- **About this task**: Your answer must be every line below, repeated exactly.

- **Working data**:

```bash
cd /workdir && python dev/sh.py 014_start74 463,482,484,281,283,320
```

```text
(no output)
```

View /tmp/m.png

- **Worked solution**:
```bash
cd /workdir && python dev/sh.py 014_start74 463,482,484,281,283,320
```

```text
(no output)
```

View /tmp/m.png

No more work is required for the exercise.